Rick and Jane got up late the next morning, but they’d gone late the night before, and enjoyably so at that. Rick had done his best to honor her request, and he’d done pretty darn good as far as she was concerned. She may have been a little sore and aching in the morning, but she was not sorry in the slightest. What’s more, she was especially not sorry that she didn’t expect to have to go to Hartford again, maybe for a long time to come. That made the morning seem even brighter to her.

Rick seemed to be a little tired and achy to her as they got themselves organized in the morning. “You know,” he smiled as she pulled on her underwear after a brief stint in the shower. “You said back in Las Vegas that it would get better, and it really has. Every time I look at you, it seems like a miracle that you came into my life.”

“I’m glad to know you think so,” she smiled at him. “If sex were all there was to being married, I’d think we have nothing to complain about.

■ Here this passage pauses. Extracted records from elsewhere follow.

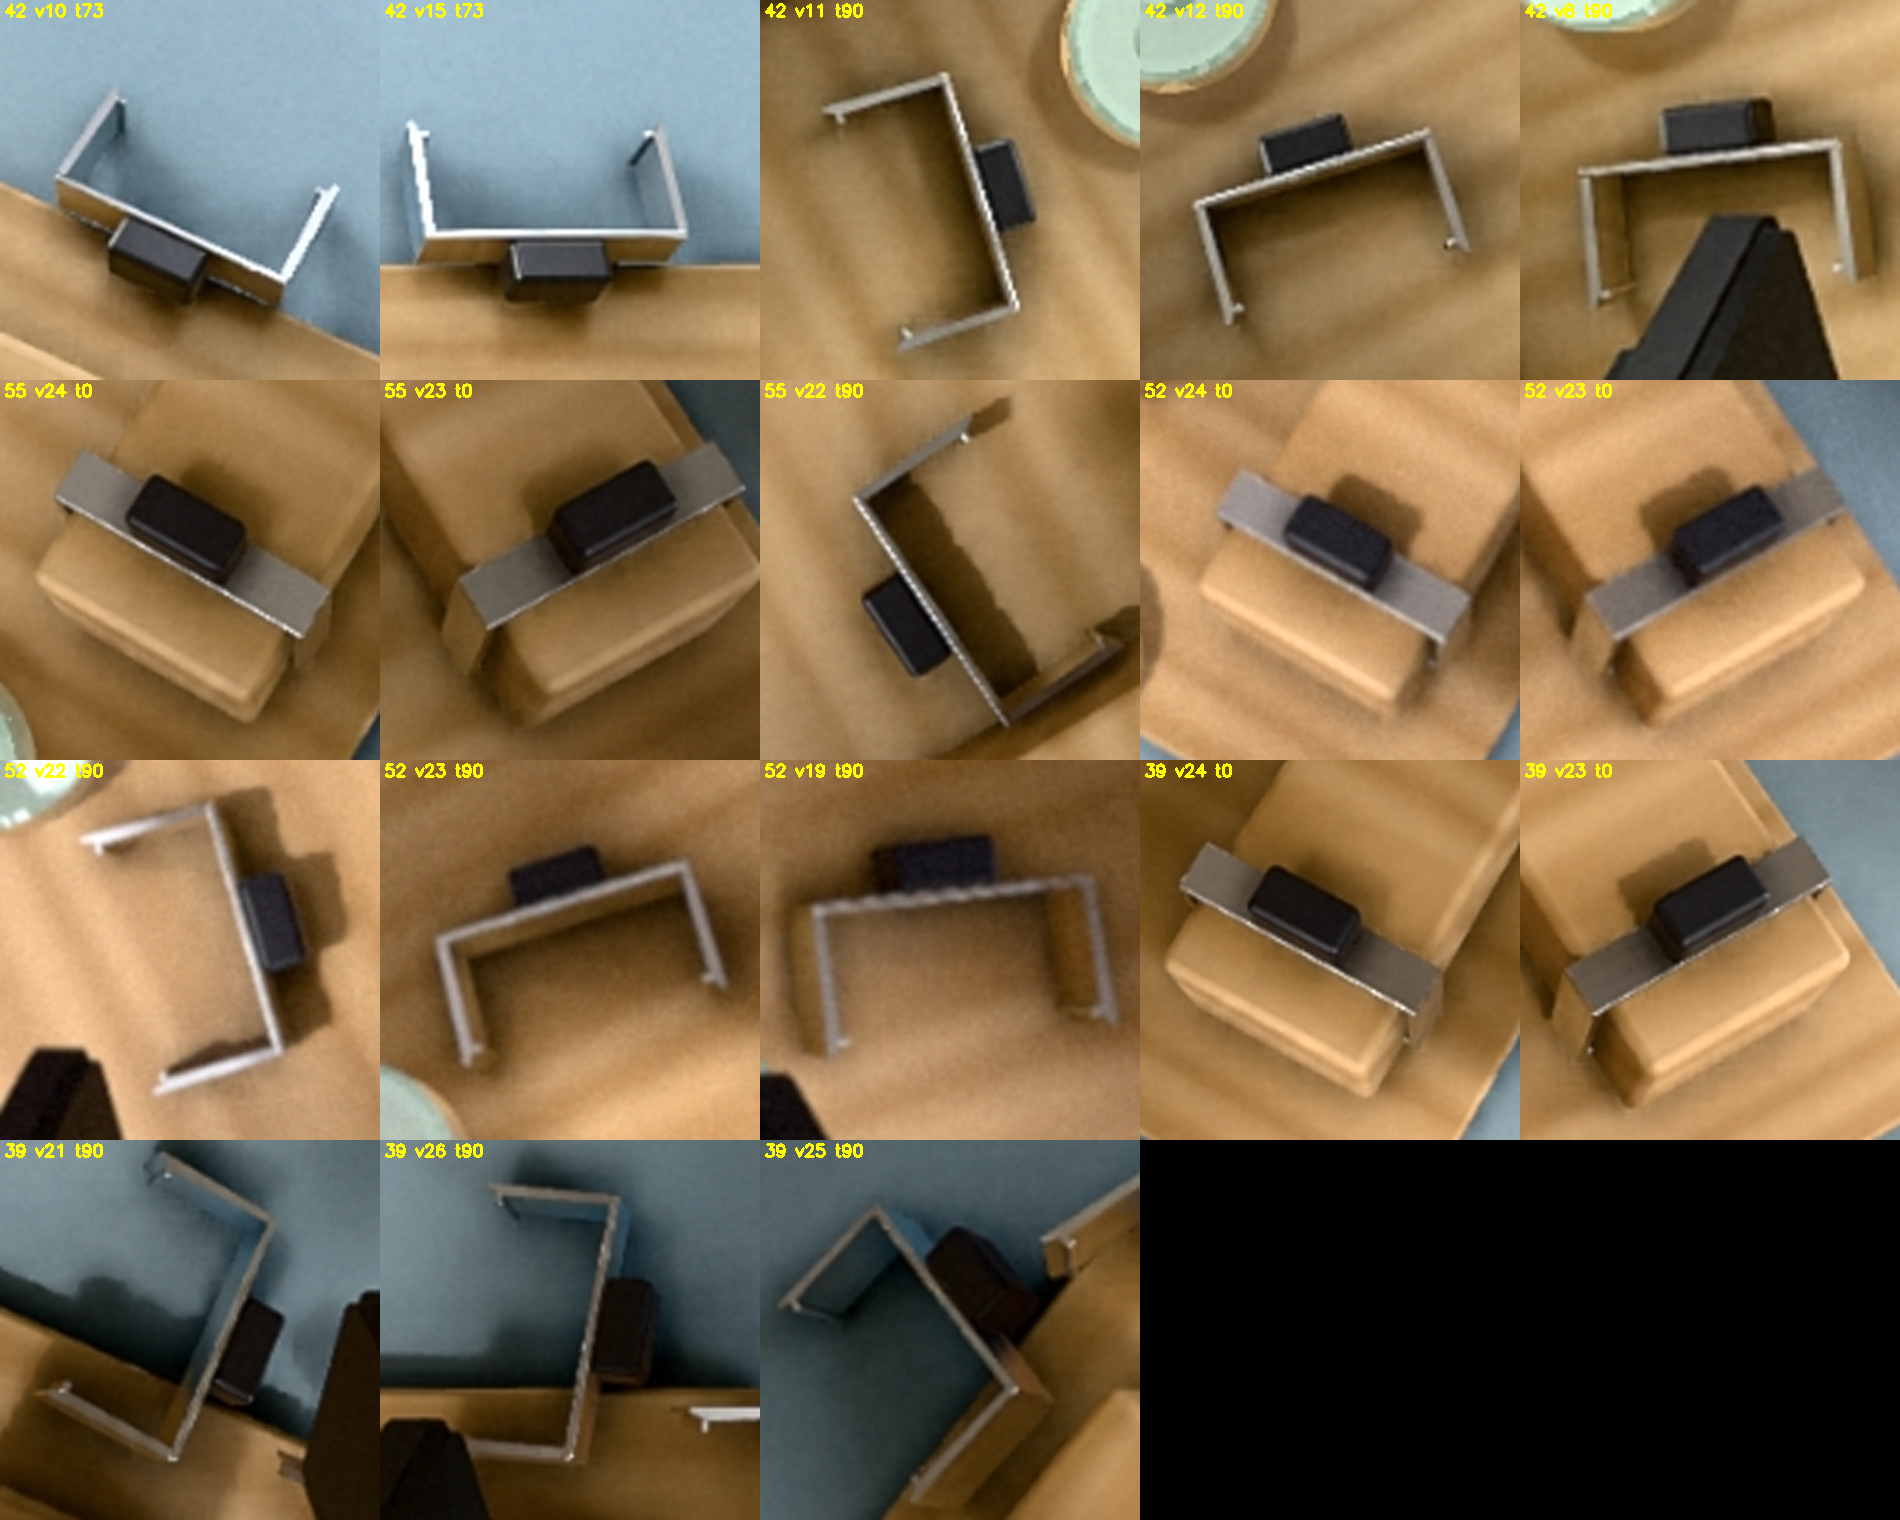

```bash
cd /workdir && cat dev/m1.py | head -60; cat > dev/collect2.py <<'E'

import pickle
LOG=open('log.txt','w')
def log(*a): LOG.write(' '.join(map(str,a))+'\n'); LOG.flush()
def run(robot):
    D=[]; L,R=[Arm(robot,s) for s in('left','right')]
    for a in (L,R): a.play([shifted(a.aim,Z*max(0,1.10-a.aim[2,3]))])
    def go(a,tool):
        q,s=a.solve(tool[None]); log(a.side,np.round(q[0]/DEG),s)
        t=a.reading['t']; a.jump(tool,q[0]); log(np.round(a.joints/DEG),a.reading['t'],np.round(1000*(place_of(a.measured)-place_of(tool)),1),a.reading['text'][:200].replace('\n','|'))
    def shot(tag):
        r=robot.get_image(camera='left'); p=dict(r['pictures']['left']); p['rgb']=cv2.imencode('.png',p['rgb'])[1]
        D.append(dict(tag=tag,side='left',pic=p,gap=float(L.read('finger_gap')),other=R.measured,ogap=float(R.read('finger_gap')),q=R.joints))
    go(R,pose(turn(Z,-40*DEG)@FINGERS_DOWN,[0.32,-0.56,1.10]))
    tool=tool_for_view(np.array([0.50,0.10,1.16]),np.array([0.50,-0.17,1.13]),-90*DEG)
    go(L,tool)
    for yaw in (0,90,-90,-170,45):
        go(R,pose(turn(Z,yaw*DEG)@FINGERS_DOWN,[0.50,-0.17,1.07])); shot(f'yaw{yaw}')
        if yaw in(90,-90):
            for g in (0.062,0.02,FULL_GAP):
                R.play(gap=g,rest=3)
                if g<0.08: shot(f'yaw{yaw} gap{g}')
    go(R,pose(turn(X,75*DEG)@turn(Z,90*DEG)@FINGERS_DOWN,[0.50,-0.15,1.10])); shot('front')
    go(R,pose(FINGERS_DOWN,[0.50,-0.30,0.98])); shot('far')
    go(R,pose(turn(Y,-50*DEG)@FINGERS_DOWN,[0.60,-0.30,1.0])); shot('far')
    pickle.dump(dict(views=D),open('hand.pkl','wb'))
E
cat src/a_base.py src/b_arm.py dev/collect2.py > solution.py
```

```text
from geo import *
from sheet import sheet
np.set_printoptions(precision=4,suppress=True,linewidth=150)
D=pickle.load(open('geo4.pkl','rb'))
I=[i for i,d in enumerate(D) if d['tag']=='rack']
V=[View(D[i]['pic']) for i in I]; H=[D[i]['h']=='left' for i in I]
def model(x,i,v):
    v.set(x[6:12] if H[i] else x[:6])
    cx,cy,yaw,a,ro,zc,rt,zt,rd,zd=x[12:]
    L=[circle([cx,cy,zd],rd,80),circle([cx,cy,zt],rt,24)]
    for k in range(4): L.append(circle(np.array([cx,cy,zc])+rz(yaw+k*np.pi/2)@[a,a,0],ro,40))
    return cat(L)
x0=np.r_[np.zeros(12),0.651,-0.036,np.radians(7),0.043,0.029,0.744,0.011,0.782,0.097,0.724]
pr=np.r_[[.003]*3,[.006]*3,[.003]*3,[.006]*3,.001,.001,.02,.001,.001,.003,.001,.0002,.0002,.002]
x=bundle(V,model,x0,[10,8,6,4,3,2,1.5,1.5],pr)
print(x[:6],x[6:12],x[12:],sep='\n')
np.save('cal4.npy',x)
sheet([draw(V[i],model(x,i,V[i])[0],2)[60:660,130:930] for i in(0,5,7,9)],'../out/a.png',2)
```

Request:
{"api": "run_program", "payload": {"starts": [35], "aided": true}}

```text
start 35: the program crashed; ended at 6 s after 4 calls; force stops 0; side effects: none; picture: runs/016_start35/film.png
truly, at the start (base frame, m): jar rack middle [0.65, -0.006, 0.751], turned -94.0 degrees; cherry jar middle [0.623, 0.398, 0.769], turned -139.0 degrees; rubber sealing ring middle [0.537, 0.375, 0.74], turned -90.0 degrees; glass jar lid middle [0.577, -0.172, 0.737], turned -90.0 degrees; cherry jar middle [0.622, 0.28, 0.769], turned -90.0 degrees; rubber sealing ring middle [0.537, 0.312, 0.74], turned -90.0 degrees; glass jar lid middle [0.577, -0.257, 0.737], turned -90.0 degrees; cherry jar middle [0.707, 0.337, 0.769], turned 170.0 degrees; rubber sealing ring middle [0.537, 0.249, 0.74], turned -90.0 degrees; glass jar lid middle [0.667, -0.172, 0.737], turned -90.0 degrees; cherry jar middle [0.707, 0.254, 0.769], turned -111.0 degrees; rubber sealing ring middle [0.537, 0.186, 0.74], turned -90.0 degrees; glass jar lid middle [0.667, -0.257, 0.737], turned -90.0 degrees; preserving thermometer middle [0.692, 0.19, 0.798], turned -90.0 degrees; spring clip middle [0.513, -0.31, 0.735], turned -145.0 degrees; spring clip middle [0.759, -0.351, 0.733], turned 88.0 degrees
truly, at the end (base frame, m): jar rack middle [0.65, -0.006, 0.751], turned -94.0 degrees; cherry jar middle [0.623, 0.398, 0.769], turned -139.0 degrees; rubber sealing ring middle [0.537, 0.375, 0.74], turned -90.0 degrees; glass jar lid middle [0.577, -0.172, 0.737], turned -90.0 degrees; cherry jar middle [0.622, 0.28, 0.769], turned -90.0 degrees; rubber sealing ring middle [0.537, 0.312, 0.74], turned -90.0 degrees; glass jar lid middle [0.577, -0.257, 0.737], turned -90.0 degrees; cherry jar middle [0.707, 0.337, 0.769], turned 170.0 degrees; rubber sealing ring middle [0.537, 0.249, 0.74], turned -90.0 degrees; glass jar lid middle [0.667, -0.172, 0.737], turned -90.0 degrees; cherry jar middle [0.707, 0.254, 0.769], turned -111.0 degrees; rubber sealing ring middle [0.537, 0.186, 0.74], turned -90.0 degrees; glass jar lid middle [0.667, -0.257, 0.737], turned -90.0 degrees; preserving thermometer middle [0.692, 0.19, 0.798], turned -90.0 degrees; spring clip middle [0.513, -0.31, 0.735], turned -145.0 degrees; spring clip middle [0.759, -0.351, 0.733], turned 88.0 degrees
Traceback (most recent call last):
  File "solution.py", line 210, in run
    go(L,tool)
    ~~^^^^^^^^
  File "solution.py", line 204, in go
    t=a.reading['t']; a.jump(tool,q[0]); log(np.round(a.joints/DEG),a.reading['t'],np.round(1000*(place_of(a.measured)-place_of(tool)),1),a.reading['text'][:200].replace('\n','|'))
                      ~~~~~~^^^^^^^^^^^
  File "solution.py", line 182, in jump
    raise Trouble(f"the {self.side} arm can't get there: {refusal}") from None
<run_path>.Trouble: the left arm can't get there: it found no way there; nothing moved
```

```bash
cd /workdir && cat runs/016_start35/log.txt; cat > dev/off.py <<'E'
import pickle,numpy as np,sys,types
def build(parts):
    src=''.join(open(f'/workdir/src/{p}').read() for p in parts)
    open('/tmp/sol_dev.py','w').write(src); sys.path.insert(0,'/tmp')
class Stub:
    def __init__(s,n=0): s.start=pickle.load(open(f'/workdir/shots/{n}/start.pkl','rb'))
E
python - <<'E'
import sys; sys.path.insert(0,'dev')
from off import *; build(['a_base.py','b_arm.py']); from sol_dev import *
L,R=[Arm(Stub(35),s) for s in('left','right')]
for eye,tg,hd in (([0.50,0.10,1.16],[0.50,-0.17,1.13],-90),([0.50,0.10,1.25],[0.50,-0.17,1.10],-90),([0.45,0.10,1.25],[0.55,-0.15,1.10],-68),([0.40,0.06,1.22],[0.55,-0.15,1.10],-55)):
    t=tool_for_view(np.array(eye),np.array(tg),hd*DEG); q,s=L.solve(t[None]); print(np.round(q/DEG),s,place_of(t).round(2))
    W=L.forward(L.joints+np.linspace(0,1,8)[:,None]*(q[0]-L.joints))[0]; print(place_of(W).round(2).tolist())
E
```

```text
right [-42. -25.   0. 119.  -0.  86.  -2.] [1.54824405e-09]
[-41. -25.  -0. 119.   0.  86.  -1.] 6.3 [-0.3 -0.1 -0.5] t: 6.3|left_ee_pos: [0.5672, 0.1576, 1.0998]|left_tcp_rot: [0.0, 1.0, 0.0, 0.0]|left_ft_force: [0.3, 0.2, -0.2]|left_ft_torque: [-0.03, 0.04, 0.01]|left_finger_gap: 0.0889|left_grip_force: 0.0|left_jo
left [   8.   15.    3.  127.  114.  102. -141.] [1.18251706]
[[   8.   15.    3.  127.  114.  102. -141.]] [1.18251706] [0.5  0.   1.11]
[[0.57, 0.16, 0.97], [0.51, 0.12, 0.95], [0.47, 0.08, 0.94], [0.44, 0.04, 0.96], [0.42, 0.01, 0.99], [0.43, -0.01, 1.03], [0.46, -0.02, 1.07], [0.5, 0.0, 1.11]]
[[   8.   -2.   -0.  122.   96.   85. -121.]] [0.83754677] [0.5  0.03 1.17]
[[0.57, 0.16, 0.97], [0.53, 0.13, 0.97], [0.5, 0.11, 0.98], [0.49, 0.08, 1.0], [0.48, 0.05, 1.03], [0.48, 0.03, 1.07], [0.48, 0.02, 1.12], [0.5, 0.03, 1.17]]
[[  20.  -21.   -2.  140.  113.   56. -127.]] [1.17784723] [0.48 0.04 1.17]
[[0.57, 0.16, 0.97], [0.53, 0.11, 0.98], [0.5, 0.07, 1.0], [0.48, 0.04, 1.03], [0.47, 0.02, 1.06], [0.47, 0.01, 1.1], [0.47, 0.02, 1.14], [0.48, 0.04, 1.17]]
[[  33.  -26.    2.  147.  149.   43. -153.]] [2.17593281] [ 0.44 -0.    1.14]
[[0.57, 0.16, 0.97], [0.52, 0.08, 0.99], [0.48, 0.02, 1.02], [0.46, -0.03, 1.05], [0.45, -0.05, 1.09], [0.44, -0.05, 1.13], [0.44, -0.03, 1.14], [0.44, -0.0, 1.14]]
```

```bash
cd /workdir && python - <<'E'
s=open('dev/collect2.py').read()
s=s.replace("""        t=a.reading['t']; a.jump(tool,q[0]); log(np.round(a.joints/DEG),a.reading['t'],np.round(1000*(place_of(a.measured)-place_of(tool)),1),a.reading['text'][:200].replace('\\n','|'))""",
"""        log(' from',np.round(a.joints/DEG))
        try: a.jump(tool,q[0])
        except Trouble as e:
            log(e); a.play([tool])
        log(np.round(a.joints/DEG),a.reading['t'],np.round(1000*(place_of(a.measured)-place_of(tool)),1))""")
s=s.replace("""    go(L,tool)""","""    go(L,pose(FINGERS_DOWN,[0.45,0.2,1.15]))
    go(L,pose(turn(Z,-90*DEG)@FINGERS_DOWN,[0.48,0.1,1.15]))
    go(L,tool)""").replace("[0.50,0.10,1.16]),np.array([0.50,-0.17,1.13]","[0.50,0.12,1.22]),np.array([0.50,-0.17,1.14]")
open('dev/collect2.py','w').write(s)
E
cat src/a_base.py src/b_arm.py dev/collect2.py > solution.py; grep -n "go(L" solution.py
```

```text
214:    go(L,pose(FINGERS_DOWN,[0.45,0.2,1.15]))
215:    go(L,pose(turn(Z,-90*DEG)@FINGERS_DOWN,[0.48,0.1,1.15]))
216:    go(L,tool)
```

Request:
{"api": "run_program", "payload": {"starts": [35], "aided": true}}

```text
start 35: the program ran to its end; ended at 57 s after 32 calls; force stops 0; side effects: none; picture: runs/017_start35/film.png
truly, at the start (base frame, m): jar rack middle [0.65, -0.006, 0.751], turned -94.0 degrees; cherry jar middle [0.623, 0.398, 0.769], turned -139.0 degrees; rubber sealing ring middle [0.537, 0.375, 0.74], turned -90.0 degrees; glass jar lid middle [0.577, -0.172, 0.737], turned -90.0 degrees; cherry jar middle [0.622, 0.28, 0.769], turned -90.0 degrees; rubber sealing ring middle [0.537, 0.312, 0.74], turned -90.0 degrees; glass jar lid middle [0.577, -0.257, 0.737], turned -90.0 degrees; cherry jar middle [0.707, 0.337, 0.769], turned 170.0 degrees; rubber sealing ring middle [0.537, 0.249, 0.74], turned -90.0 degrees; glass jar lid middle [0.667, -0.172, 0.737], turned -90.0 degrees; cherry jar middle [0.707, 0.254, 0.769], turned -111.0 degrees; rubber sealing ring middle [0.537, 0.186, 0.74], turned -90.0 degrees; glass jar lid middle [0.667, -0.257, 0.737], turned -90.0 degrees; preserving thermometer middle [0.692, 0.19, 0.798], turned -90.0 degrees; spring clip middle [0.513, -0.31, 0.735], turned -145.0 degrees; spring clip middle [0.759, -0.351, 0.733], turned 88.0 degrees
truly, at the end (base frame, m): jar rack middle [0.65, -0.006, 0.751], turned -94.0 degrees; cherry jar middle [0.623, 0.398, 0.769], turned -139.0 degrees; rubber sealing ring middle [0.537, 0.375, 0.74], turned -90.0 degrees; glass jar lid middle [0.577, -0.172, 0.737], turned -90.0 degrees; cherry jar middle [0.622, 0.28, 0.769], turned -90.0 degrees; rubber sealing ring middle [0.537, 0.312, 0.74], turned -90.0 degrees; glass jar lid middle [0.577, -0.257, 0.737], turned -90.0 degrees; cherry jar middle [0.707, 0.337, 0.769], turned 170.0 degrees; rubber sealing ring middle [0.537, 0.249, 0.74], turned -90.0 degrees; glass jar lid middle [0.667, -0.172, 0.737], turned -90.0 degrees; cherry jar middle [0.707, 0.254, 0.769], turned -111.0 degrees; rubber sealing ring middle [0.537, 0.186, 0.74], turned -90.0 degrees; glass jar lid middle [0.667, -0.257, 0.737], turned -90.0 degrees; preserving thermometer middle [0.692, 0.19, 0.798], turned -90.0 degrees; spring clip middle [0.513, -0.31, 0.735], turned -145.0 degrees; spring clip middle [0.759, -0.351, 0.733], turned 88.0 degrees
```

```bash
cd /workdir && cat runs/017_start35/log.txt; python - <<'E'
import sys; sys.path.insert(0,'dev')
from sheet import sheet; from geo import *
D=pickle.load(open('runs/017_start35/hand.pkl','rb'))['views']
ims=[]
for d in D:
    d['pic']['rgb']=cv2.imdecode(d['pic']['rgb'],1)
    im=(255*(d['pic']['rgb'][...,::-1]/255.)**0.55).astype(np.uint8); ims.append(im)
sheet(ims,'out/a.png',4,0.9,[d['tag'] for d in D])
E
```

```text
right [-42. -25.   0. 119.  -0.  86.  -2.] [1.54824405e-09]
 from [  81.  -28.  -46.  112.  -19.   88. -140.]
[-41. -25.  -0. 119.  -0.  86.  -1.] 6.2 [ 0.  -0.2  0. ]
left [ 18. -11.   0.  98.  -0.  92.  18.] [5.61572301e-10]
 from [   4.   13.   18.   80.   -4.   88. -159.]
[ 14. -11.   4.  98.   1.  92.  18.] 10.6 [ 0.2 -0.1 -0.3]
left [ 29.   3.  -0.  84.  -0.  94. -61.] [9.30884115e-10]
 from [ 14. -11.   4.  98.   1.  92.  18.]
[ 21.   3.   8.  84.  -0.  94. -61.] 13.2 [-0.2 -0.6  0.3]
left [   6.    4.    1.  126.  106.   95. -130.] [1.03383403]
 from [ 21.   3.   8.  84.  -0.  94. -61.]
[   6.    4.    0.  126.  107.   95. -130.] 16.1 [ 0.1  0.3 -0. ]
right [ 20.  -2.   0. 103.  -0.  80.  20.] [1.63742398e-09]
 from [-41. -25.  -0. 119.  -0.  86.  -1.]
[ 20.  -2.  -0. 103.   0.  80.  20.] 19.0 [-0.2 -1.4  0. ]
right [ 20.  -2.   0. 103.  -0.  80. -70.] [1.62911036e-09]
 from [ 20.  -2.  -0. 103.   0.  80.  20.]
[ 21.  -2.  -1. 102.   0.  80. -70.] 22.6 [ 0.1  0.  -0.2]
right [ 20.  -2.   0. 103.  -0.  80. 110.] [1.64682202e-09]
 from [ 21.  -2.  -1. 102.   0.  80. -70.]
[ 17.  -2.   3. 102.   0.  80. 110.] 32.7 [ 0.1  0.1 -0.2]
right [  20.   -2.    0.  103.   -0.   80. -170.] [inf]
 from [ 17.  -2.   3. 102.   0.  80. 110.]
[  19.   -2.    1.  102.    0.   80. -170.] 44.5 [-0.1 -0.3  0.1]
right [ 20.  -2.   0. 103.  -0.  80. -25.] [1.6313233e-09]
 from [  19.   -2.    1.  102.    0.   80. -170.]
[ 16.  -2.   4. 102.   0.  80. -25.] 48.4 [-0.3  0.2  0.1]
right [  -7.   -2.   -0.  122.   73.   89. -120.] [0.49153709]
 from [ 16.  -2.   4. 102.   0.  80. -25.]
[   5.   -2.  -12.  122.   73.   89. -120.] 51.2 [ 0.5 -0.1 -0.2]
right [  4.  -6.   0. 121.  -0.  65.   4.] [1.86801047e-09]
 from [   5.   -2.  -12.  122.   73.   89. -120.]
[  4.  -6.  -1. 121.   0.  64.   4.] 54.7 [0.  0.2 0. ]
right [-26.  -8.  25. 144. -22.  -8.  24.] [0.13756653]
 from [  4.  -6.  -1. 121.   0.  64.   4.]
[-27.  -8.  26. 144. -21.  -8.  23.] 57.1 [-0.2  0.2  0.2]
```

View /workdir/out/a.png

And I’ll tell you what, Rick: after yesterday, I’m not quite as worried about some of the other issues. I don’t think I can find much to complain about anyway.”

“You mean that what you have now is so much better than what you would have had in Hartford?”

“Yeah, exactly. Believe me, I’d rather have good sex and be bored with other things than be in Hartford smelling that pig shit, especially if I was stuck with some asshole like Howie Newton, like my grandmother seems to want so badly.” She yawned and looked at her suitcase, trying to make up her mind what to wear; once again, a sundress seemed like a good idea. “I think we have it pretty good by comparison.”

“I know I have it pretty good,” he smiled, looking at his wife in her underwear; she could feel him looking and tell that he liked what he saw. “It used to be that I was nothing much but bored. Now, I’m only bored part of the time and have more good sex than I ever could have dreamed about. That strikes me as a huge improvement. I’m never bored when I’m with you, even if we aren’t doing much of anything.”

“Rick, are you hinting that you’d like me to take you back to bed? I’m a little sore, but I’m willing if you are. All I’m trying to find out is if I should get more dressed or less.”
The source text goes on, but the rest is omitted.